The Filter Pane

In this post we’ll be going over the basics of the Power BI Filter Pane, including the many many ways we can use it to filter our visuals differently.

We’ll be using a simple pre-built report to learn about the basics of the Filter Pane. You can download a copy of it by clicking here.

The data the Power BI file connects to is the same data as is used in the How to build a bar chart tutorial. If you want your own copy of it, you can download it here:

To learn how to connect Power BI to Excel data, click here.

Video:

Written Instructions:

Our report is very simple, with one bar chart on one page and that’s it. (click here if you need to learn how to build a bar chart.)

We’re using this super simple report so we can concentrate on how our Filter Pane works.

The Filter Pane is one of the panes that loads by default when Power BI Desktop is launched, but it may be collapsed. Just click it to open it up.

When you have a visual made and selected, the Filter Pane for that visual has some information in it automatically. The Filter Pane will have possible filters sitting there based on what fields you’ve added to your visual.


In our case, we can see possible filters for Region and Participants already sitting there in the Pane. Neither are filtering anything yet. They are there because they are the fields we’ve built our visual with.

Let’s try building our first filter.

Let’s say that we don’t need to report on our Southwest region in our bar chart. We can open up the Region part of our Filter Pane and select all our regions except the Southwest Region. This is basic list filtering.

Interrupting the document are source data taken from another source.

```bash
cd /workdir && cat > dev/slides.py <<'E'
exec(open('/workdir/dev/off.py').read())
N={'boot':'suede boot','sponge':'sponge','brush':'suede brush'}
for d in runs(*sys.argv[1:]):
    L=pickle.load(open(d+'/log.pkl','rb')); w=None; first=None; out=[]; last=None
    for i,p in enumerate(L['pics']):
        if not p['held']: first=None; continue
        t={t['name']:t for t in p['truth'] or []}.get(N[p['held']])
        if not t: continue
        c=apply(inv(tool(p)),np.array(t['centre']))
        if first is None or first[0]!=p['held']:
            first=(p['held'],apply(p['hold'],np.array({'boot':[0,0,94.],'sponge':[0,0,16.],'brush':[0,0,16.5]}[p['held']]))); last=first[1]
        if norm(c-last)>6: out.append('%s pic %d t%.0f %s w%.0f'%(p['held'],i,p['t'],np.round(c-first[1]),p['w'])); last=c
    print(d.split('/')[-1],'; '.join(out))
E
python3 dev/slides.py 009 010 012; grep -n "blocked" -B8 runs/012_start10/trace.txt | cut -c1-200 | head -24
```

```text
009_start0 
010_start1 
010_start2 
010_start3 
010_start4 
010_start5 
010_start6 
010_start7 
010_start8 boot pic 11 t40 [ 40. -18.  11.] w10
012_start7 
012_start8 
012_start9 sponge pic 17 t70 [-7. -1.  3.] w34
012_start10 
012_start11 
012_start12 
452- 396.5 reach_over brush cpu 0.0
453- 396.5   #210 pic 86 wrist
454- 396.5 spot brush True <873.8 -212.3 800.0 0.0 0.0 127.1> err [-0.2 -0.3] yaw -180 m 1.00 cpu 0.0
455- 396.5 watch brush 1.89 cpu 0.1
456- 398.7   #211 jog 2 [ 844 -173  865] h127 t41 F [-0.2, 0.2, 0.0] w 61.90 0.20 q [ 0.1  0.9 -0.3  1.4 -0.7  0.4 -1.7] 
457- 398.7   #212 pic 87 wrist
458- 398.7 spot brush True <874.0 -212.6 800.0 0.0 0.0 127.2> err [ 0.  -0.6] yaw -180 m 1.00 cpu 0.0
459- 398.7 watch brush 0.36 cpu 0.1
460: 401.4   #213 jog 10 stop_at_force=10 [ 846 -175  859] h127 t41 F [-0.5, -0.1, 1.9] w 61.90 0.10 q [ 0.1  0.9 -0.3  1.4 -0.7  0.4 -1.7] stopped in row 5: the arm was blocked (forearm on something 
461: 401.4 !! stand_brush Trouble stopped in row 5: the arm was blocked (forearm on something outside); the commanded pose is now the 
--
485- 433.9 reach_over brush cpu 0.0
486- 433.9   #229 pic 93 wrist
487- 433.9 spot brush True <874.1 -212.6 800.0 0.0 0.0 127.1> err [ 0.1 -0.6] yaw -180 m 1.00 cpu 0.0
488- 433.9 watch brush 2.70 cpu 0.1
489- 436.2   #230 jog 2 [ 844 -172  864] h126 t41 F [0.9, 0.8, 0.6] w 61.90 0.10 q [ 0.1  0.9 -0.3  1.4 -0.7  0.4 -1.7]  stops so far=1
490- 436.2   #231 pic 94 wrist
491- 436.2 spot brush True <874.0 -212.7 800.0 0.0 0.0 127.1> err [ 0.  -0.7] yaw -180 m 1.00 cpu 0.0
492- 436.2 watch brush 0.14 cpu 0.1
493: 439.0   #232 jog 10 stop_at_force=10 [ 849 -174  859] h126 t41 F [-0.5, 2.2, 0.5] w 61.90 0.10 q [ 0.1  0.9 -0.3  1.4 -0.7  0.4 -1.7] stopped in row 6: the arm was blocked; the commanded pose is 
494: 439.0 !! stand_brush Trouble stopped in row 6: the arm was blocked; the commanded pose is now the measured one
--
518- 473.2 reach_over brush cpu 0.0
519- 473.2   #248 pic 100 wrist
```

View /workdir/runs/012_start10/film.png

We can do the same thing using other fields in our data. We have various Programs in our data and we may not want to report on all of them in this chart. We can drag our Program field over to the Filter Pane and select which programs we want to filter. Let’s select Health and Nutrition but filter out Substance Abuse.


Let’s explore other types of filtering we can do in the Filter Pane.

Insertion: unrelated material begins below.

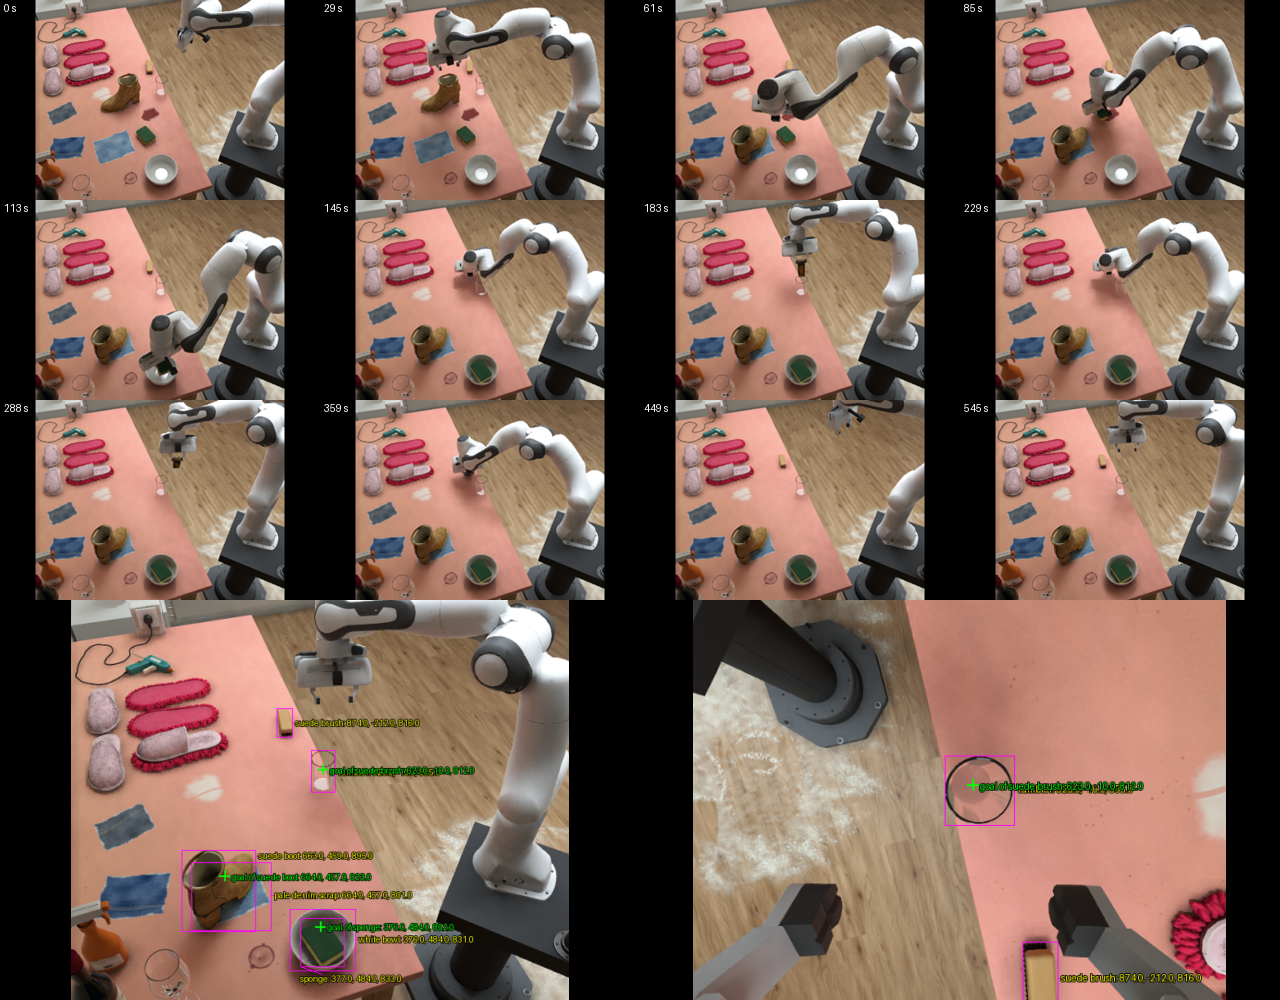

We’ve done Basic Filtering thus far, but let’s change the Filter Type dropdown in our Region filter to Advanced Filtering. This gives us a lot of options for filtering according to conditions. Since Region is a text field, we have options for looking for certain text (or the absence of it, if data is blank or empty. All kinds of things.

Let’s try selecting “contains” and typing in the word “west” and then clicking where it says “Apply Filter”. Now we only have bars for regions that contain the word “west”.



Pretty neat, huh?

Okay, let’s try a 3rd way of filtering. Let’s select “Top N” in our Filter Type dropdown for our Region filter. Let’s say we only want to show the Top 3 regions of our 5, using the number of participants for ranking, we’d type a “3” into where it says Show Items and then drag our Participants field, which has numbers of participants, to the By Value box. We want to make sure it says “Sum of Participants” but according to your needs you could select Average or Max or Counts, for instance.

Then click “Apply Filter”.


Now we get 4 regions showing as our 3rd and 4th spots are actually a tie, so thankfully Power BI is smart enough to recognize this.

That’s the very basics of our Filter Pane, but we’ll explore one more thing here before we finish.

We’ll clear our Region filter completely by clicking the little eraser symbol that shows up when we hover over it.

Then, we’ll bring in a simple slicer for our page by making sure our bar chart is NOT selected and clicking the Slicer icon (the one with the little funnel) on the Visualizations Pane.

We’ll drag our Region field to our slicer to give us a list of our regions that our users can select. If we don’t want the Southwest Region on our page, we don’t have to filter our chart and slicer separately. We can do them at the same time.

Drag our Region field from our Data Pane to where it says “Filters on this page” in our Filter Pane and we can filter anything on our page at once.

We’ll select all our regions in this new filter except Southwest and now both our chart and our slicer only has the fields we care about. Well, the ones we are reporting on, anyway.


Finally, there’s a spot down at the bottom of the Filter Pane where we can create a filter for all pages on an entire report, so if you don’t want the Southwest region anywhere in your report, you can filter it out here.

That’s the basics of the Filter Pane. Extremely powerful stuff.